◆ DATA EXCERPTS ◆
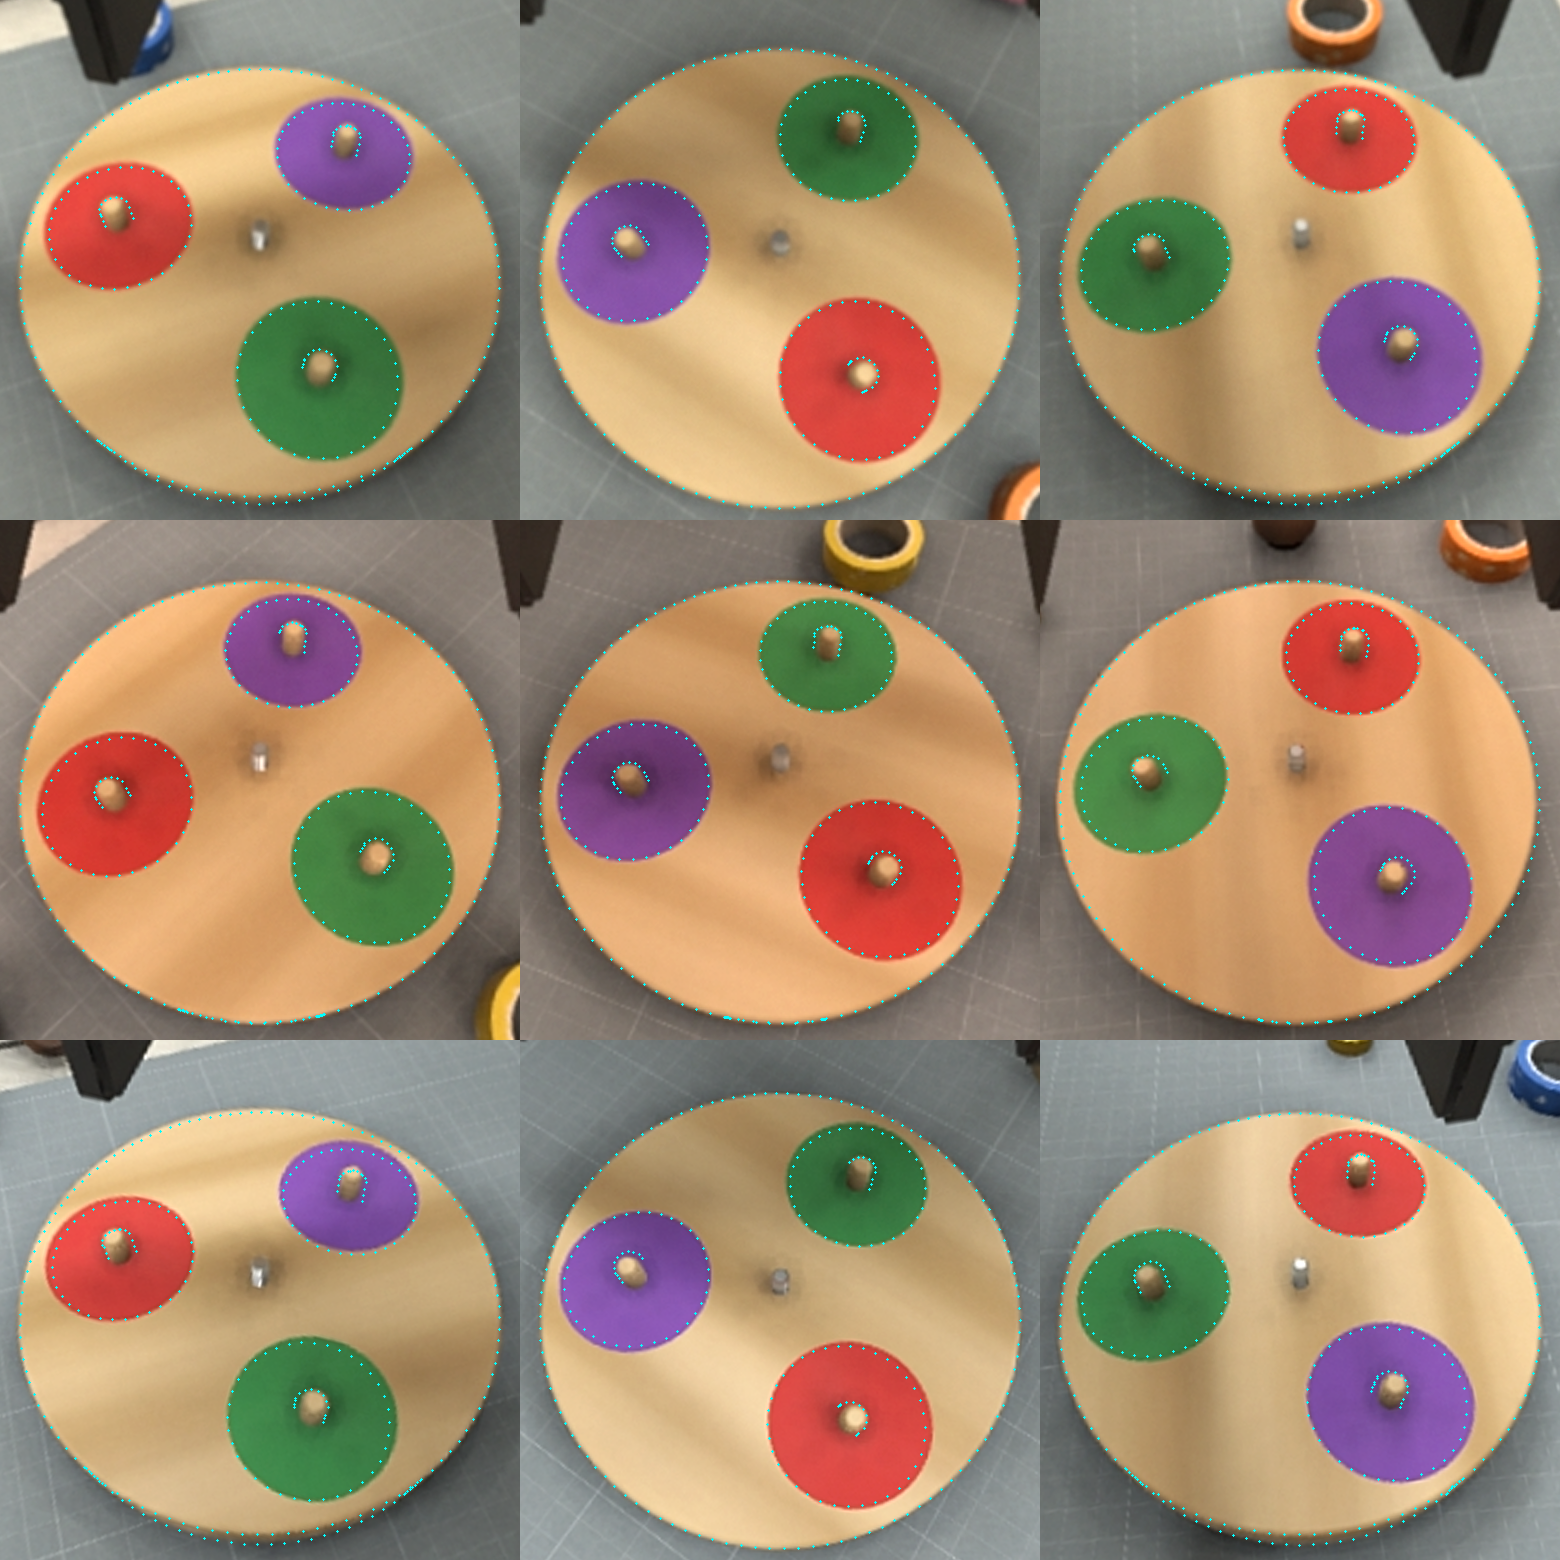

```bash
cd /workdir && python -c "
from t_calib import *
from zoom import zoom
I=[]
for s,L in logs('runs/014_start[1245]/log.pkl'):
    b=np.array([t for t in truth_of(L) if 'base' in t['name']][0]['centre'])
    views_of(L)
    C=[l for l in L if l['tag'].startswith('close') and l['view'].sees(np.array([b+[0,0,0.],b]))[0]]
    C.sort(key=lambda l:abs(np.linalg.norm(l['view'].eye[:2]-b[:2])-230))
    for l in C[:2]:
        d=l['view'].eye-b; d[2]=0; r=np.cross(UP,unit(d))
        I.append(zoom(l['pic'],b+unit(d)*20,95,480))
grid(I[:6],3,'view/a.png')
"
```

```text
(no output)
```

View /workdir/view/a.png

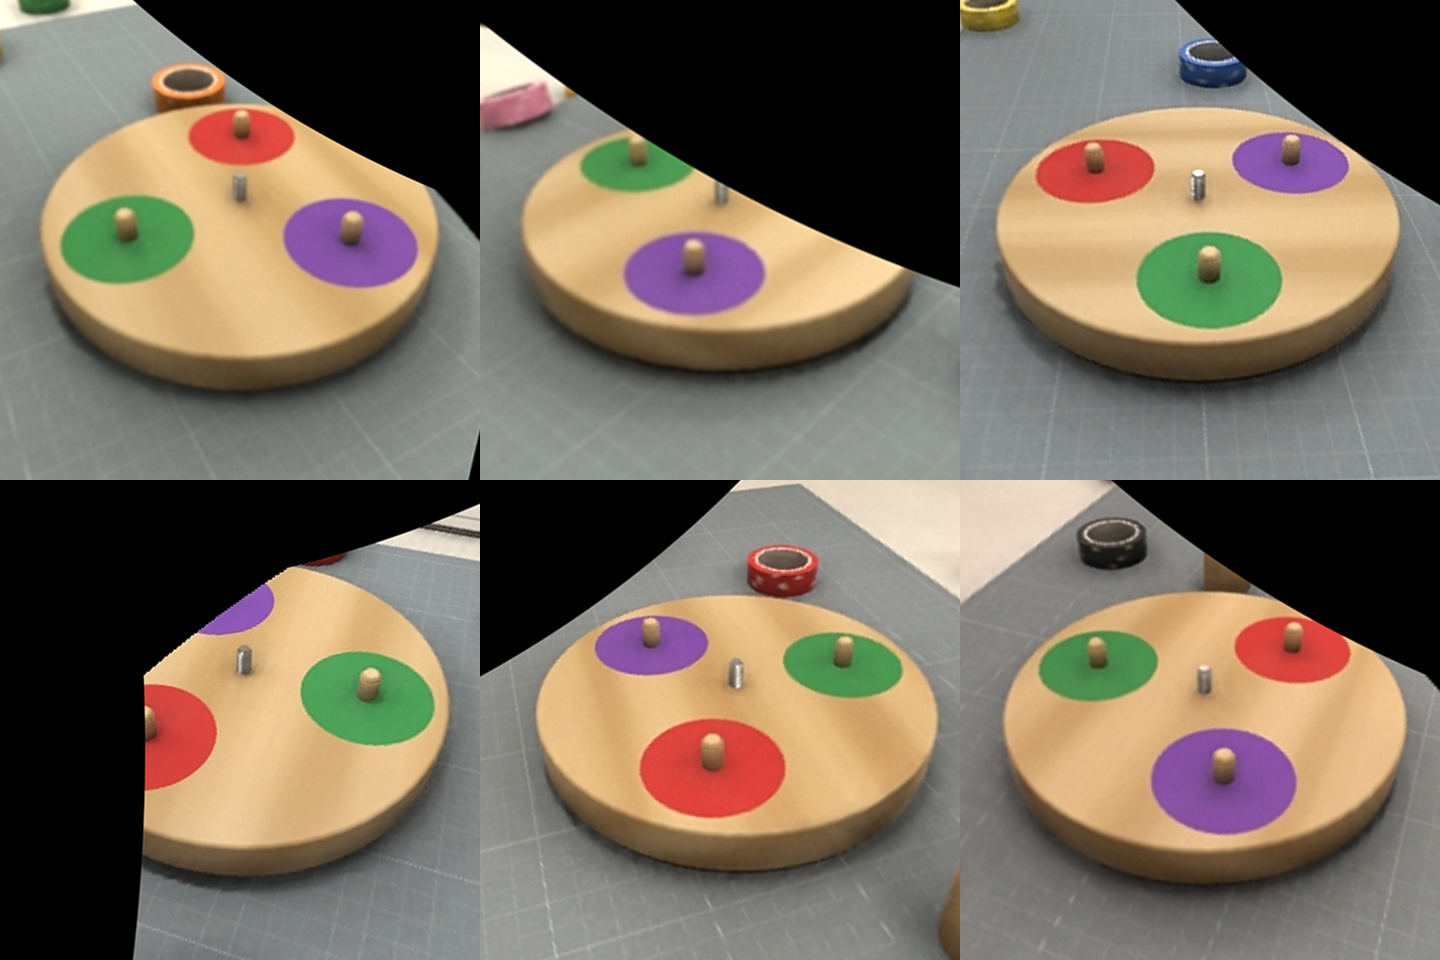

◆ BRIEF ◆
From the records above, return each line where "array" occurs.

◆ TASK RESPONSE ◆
    b=np.array([t for t in truth_of(L) if 'base' in t['name']][0]['centre'])
    C=[l for l in L if l['tag'].startswith('close') and l['view'].sees(np.array([b+[0,0,0.],b]))[0]]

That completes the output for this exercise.